It is apparent that the sum of \((1-q) {\overline{\rho }}^{z} {\underline{\rho }}^{z} \left( \sum _{j=z+1}^{{\overline{N}}}(1-q)^{j-z}{\underline{\rho }}^{j-z} - \sum _{j=z+1}^{{\overline{N}}}(1-q)^{j-z}{\overline{\rho }}^{j-z} \right) \) from Eq. (20), \(- (1-q) {\underline{\rho }}^{z} {\overline{\rho }}^{z} \sum _{j=z+1}^{{\overline{N}}}(1-q)^{j-z}{\underline{\rho }}^{j-z}\) from Eq. (18) and \((1-q) {\overline{\rho }}^{z} {\underline{\rho }}^{z} \sum _{j=z+1}^{{\overline{N}}}(1-q)^{j-z}{\overline{\rho }}^{j - z}\) from Eq. (19) is equal to 0.

From Eqs. (16), (18) and (19), we find the sum of \({\underline{\rho }}^{z} {\overline{\rho }}^{z} \left( \sum _{j=0}^{z-1}{\overline{\rho }}^{j-z} - \sum _{j=0}^{z-1}{\underline{\rho }}^{j-z} \right) \), \(-(1-q) {\underline{\rho }}^{z} {\overline{\rho }}^{z} \left( \sum _{j=0}^{z-1}{\overline{\rho }}^{j - z} + 1 \right) \) and \((1-q) {\overline{\rho }}^{z} {\underline{\rho }}^{z} \left( \sum _{j=0}^{z-1}{\underline{\rho }}^{j - z} + 1 \right) \), which is equal to

$$\begin{aligned}&{\underline{\rho }}^{z} {\overline{\rho }}^{z} \left( \sum _{j=0}^{z-1}{\overline{\rho }}^{j-z} - \sum _{j=0}^{z-1}{\underline{\rho }}^{j-z} \right) + (1-q) {\underline{\rho }}^{z} {\overline{\rho }}^{z} \left( \sum _{j=0}^{z-1}{\underline{\rho }}^{j - z} - \sum _{j=0}^{z-1}{\overline{\rho }}^{j - z} \right) \nonumber \\&\quad = {\underline{\rho }}^{z} {\overline{\rho }}^{z} \left( \sum _{j=0}^{z-1}{\overline{\rho }}^{j-z} - \sum _{j=0}^{z-1}{\underline{\rho }}^{j-z} \right) - (1-q) {\underline{\rho }}^{z} {\overline{\rho }}^{z} \left( -\sum _{j=0}^{z-1}{\underline{\rho }}^{j - z} + \sum _{j=0}^{z-1}{\overline{\rho }}^{j - z} \right) \nonumber \\&\quad = q {\underline{\rho }}^{z} {\overline{\rho }}^{z} \left( \sum _{j=0}^{z-1}{\overline{\rho }}^{j-z} - \sum _{j=0}^{z-1}{\underline{\rho }}^{j-z} \right) > 0. \end{aligned}$$

(21)

From Eq. (17), it follows that \(q {\underline{\rho }}^{z} {\overline{\rho }}^{z} \left( \sum _{j=0}^{z-1}{\overline{\rho }}^{j-z} - \sum _{j=0}^{z-1}{\underline{\rho }}^{j-z} \right) > 0\) as \(q \in (0,1)\).
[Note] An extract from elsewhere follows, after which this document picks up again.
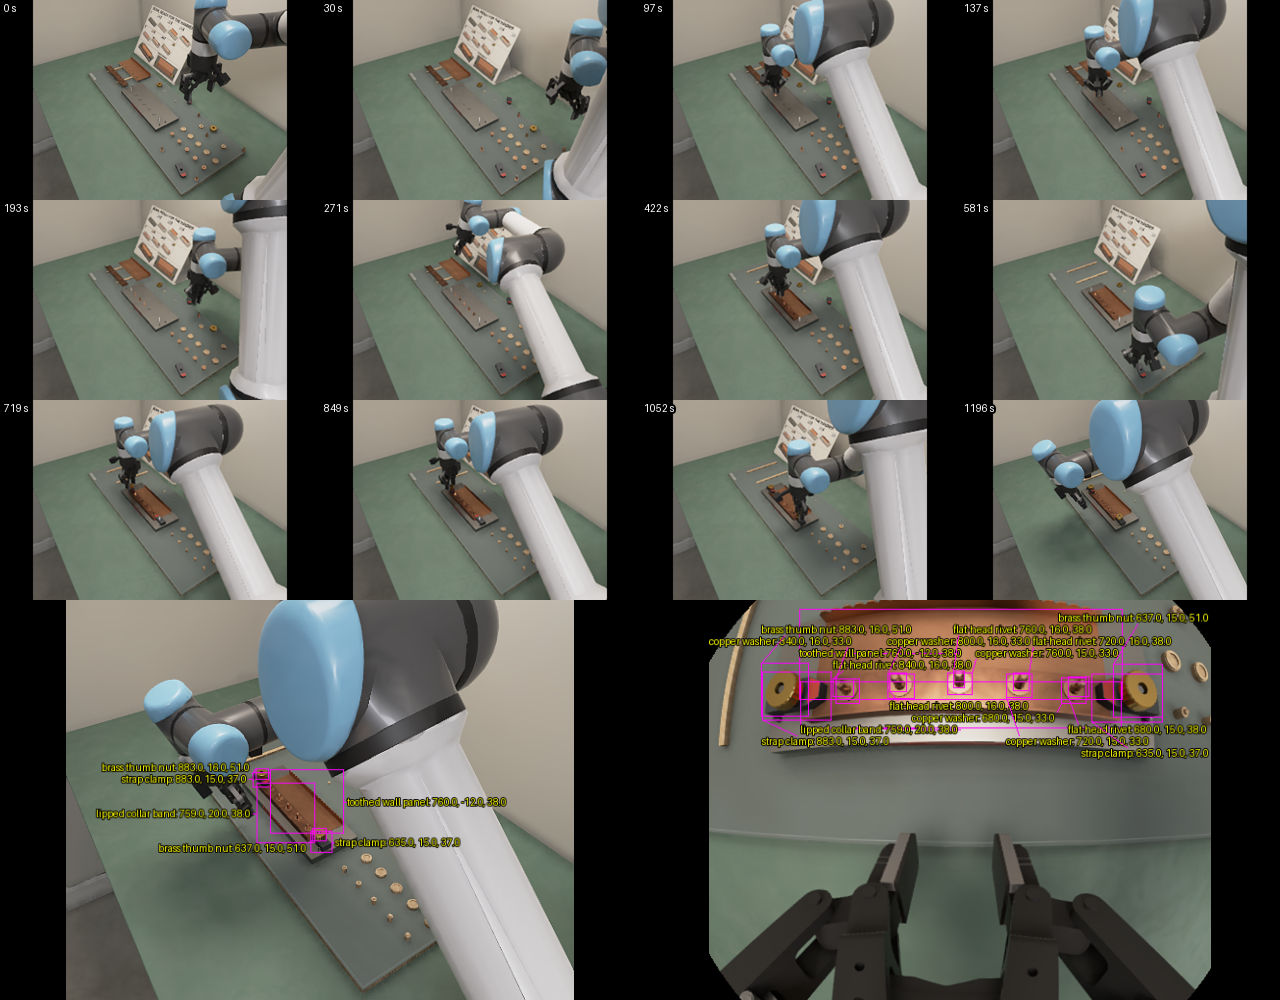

Finally, consider the terms \(q \sum _{j=z+1}^{{\overline{N}}}(1-q)^{j-z}{\underline{\rho }}^{j} \sum _{j=0}^{z-1}{\overline{\rho }}^{j}\) and \(-q \sum _{j=z+1}^{{\overline{N}}}(1-q)^{j-z}{\overline{\rho }}^{j} \sum _{j=0}^{z-1}{\underline{\rho }}^{j}\) from Eqs. (18) and (19), respectively. Here, we know that \(\sum _{j=z+1}^{{\overline{N}}}(1-q)^{j-z}{\underline{\rho }}^{j} > \sum _{j=z+1}^{{\overline{N}}}(1-q)^{j-z}{\overline{\rho }}^{j}\). Adding these equations to Eq. (21), we obtain

$$\begin{aligned} \begin{aligned} \left( q {\underline{\rho }}^{z} + q \sum _{j=z+1}^{{\overline{N}}}(1-q)^{j-z}{\underline{\rho }}^{j} \right) \sum _{j=0}^{z-1} {\overline{\rho }}^{j} - \left( q {\overline{\rho }}^{z} + q \sum _{j=z+1}^{{\overline{N}}}(1-q)^{j-z}{\overline{\rho }}^{j} \right) \sum _{j=0}^{z-1} {\underline{\rho }}^{j} > 0. \end{aligned}\nonumber \\ \end{aligned}$$

(22)

From Eq. (22), we conclude that \(\theta _{q}({\tilde{k}},{\overline{N}})\) is always monotonically increasing in \({\tilde{k}}\) if \(q > 0\).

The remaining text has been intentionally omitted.